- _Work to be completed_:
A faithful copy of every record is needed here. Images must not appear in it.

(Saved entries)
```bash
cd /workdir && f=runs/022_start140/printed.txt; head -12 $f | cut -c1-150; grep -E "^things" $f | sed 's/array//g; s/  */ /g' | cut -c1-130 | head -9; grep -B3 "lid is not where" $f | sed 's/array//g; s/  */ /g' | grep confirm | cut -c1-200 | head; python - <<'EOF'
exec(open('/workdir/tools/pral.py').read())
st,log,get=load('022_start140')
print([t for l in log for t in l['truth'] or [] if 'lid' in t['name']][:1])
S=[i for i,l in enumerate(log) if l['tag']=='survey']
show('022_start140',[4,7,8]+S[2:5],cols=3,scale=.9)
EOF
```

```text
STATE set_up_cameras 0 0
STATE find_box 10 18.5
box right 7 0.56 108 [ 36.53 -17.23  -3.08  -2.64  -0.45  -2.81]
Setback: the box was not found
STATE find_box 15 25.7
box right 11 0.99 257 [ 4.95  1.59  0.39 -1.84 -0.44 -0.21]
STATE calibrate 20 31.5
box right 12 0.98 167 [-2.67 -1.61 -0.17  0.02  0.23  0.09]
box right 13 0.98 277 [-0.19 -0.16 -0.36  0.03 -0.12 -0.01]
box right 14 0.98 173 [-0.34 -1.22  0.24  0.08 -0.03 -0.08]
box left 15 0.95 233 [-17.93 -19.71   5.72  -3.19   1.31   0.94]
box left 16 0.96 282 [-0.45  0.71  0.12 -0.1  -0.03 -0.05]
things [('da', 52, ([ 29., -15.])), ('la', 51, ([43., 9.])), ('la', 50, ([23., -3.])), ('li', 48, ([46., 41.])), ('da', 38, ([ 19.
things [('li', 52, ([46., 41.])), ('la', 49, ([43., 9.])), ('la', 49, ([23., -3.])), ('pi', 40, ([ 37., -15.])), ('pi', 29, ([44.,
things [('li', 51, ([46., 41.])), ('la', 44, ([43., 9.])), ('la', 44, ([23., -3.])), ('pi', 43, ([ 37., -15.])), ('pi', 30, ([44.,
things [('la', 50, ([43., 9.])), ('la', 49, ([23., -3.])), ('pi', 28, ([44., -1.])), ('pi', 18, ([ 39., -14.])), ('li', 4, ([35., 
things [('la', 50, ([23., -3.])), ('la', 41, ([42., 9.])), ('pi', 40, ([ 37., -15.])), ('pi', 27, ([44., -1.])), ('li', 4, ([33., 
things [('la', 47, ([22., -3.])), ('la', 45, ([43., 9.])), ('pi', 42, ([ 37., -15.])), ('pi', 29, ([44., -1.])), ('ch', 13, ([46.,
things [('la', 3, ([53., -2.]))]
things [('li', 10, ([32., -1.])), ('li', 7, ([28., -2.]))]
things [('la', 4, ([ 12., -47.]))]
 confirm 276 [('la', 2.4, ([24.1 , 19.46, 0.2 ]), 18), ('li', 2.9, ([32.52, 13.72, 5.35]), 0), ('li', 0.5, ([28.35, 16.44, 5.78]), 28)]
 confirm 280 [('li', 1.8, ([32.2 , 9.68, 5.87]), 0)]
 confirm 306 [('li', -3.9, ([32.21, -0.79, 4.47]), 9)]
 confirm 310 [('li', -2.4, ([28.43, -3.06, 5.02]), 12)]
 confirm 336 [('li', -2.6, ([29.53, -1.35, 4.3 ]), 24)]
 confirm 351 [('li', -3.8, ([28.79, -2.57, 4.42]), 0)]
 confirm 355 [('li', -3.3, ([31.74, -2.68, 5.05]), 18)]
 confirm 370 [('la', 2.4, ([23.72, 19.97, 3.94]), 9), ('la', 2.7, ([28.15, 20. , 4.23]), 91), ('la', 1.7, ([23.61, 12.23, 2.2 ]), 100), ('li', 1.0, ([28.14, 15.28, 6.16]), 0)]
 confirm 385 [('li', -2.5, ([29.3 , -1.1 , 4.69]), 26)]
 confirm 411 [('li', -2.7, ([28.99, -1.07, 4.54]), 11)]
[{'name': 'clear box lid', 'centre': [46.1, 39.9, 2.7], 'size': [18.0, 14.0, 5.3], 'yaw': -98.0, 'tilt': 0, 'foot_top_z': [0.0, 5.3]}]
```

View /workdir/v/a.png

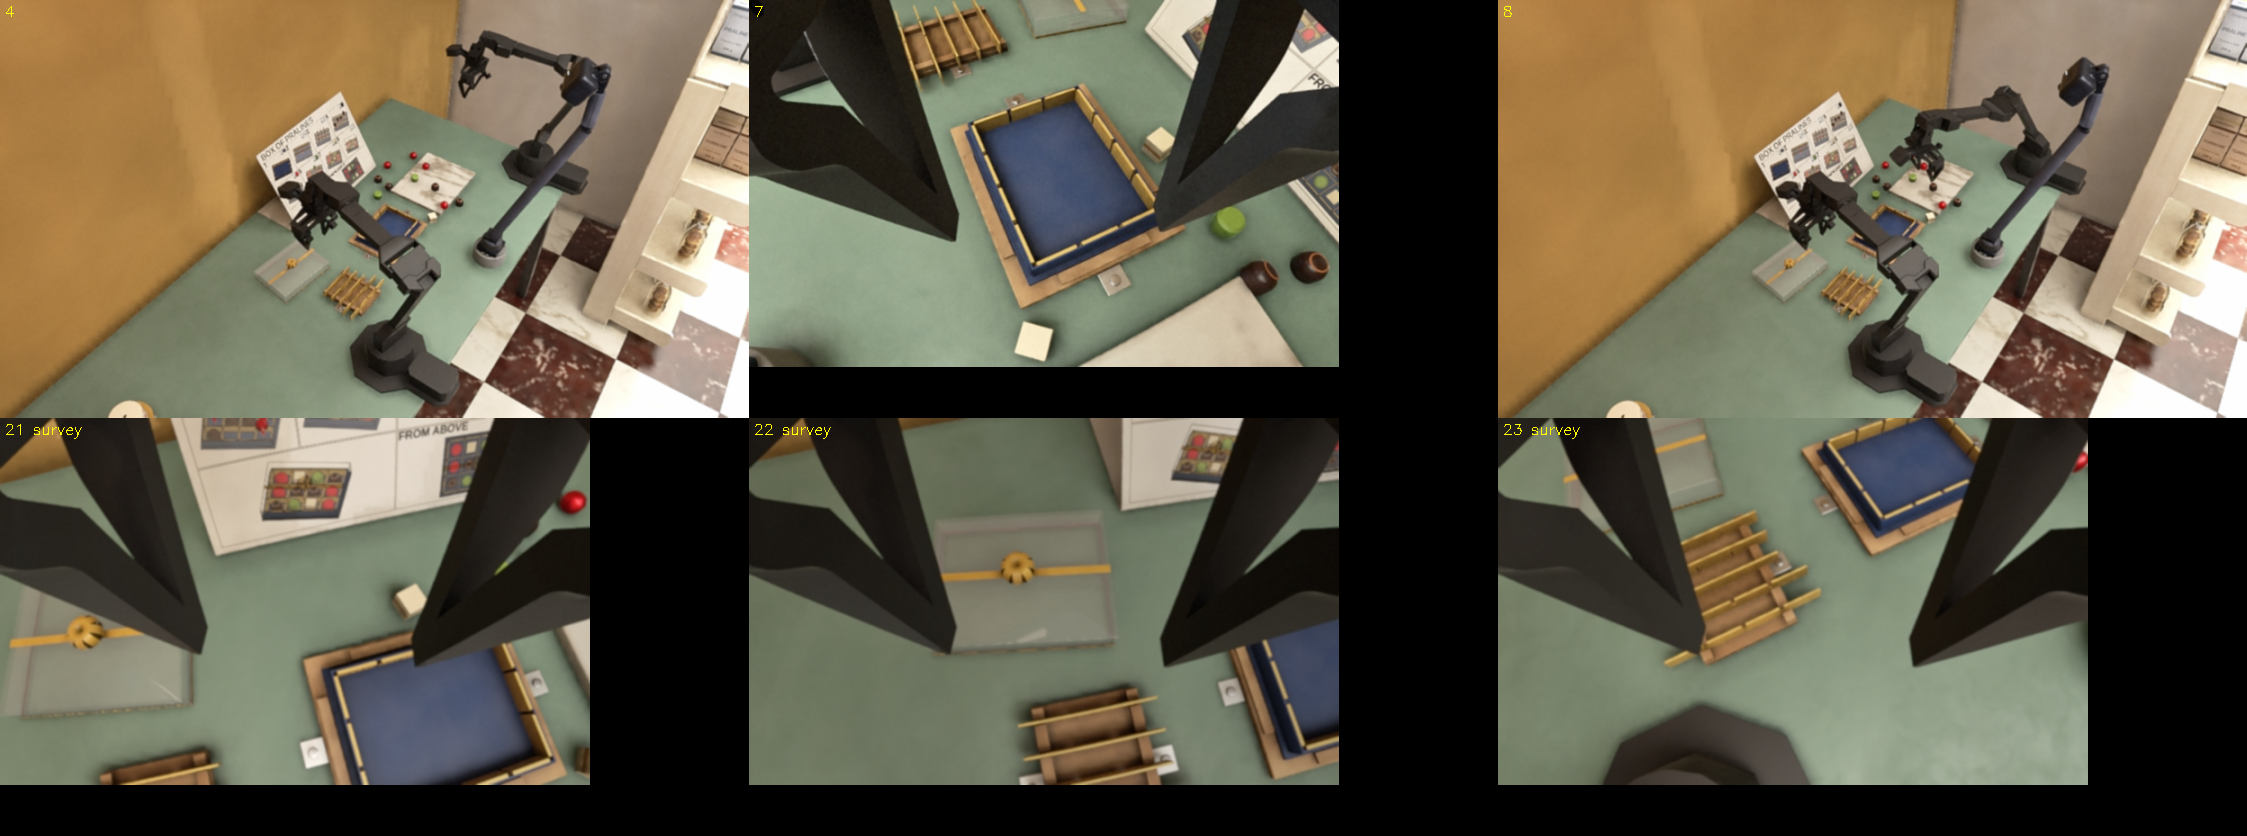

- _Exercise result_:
```bash
cd /workdir && f=runs/022_start140/printed.txt; head -12 $f | cut -c1-150; grep -E "^things" $f | sed 's/array//g; s/  */ /g' | cut -c1-130 | head -9; grep -B3 "lid is not where" $f | sed 's/array//g; s/  */ /g' | grep confirm | cut -c1-200 | head; python - <<'EOF'
exec(open('/workdir/tools/pral.py').read())
st,log,get=load('022_start140')
print([t for l in log for t in l['truth'] or [] if 'lid' in t['name']][:1])
S=[i for i,l in enumerate(log) if l['tag']=='survey']
show('022_start140',[4,7,8]+S[2:5],cols=3,scale=.9)
EOF
```

```text
STATE set_up_cameras 0 0
STATE find_box 10 18.5
box right 7 0.56 108 [ 36.53 -17.23  -3.08  -2.64  -0.45  -2.81]
Setback: the box was not found
STATE find_box 15 25.7
box right 11 0.99 257 [ 4.95  1.59  0.39 -1.84 -0.44 -0.21]
STATE calibrate 20 31.5
box right 12 0.98 167 [-2.67 -1.61 -0.17  0.02  0.23  0.09]
box right 13 0.98 277 [-0.19 -0.16 -0.36  0.03 -0.12 -0.01]
box right 14 0.98 173 [-0.34 -1.22  0.24  0.08 -0.03 -0.08]
box left 15 0.95 233 [-17.93 -19.71   5.72  -3.19   1.31   0.94]
box left 16 0.96 282 [-0.45  0.71  0.12 -0.1  -0.03 -0.05]
things [('da', 52, ([ 29., -15.])), ('la', 51, ([43., 9.])), ('la', 50, ([23., -3.])), ('li', 48, ([46., 41.])), ('da', 38, ([ 19.
things [('li', 52, ([46., 41.])), ('la', 49, ([43., 9.])), ('la', 49, ([23., -3.])), ('pi', 40, ([ 37., -15.])), ('pi', 29, ([44.,
things [('li', 51, ([46., 41.])), ('la', 44, ([43., 9.])), ('la', 44, ([23., -3.])), ('pi', 43, ([ 37., -15.])), ('pi', 30, ([44.,
things [('la', 50, ([43., 9.])), ('la', 49, ([23., -3.])), ('pi', 28, ([44., -1.])), ('pi', 18, ([ 39., -14.])), ('li', 4, ([35., 
things [('la', 50, ([23., -3.])), ('la', 41, ([42., 9.])), ('pi', 40, ([ 37., -15.])), ('pi', 27, ([44., -1.])), ('li', 4, ([33., 
things [('la', 47, ([22., -3.])), ('la', 45, ([43., 9.])), ('pi', 42, ([ 37., -15.])), ('pi', 29, ([44., -1.])), ('ch', 13, ([46.,
things [('la', 3, ([53., -2.]))]
things [('li', 10, ([32., -1.])), ('li', 7, ([28., -2.]))]
things [('la', 4, ([ 12., -47.]))]
 confirm 276 [('la', 2.4, ([24.1 , 19.46, 0.2 ]), 18), ('li', 2.9, ([32.52, 13.72, 5.35]), 0), ('li', 0.5, ([28.35, 16.44, 5.78]), 28)]
 confirm 280 [('li', 1.8, ([32.2 , 9.68, 5.87]), 0)]
 confirm 306 [('li', -3.9, ([32.21, -0.79, 4.47]), 9)]
 confirm 310 [('li', -2.4, ([28.43, -3.06, 5.02]), 12)]
 confirm 336 [('li', -2.6, ([29.53, -1.35, 4.3 ]), 24)]
 confirm 351 [('li', -3.8, ([28.79, -2.57, 4.42]), 0)]
 confirm 355 [('li', -3.3, ([31.74, -2.68, 5.05]), 18)]
 confirm 370 [('la', 2.4, ([23.72, 19.97, 3.94]), 9), ('la', 2.7, ([28.15, 20. , 4.23]), 91), ('la', 1.7, ([23.61, 12.23, 2.2 ]), 100), ('li', 1.0, ([28.14, 15.28, 6.16]), 0)]
 confirm 385 [('li', -2.5, ([29.3 , -1.1 , 4.69]), 26)]
 confirm 411 [('li', -2.7, ([28.99, -1.07, 4.54]), 11)]
[{'name': 'clear box lid', 'centre': [46.1, 39.9, 2.7], 'size': [18.0, 14.0, 5.3], 'yaw': -98.0, 'tilt': 0, 'foot_top_z': [0.0, 5.3]}]
```

View /workdir/v/a.png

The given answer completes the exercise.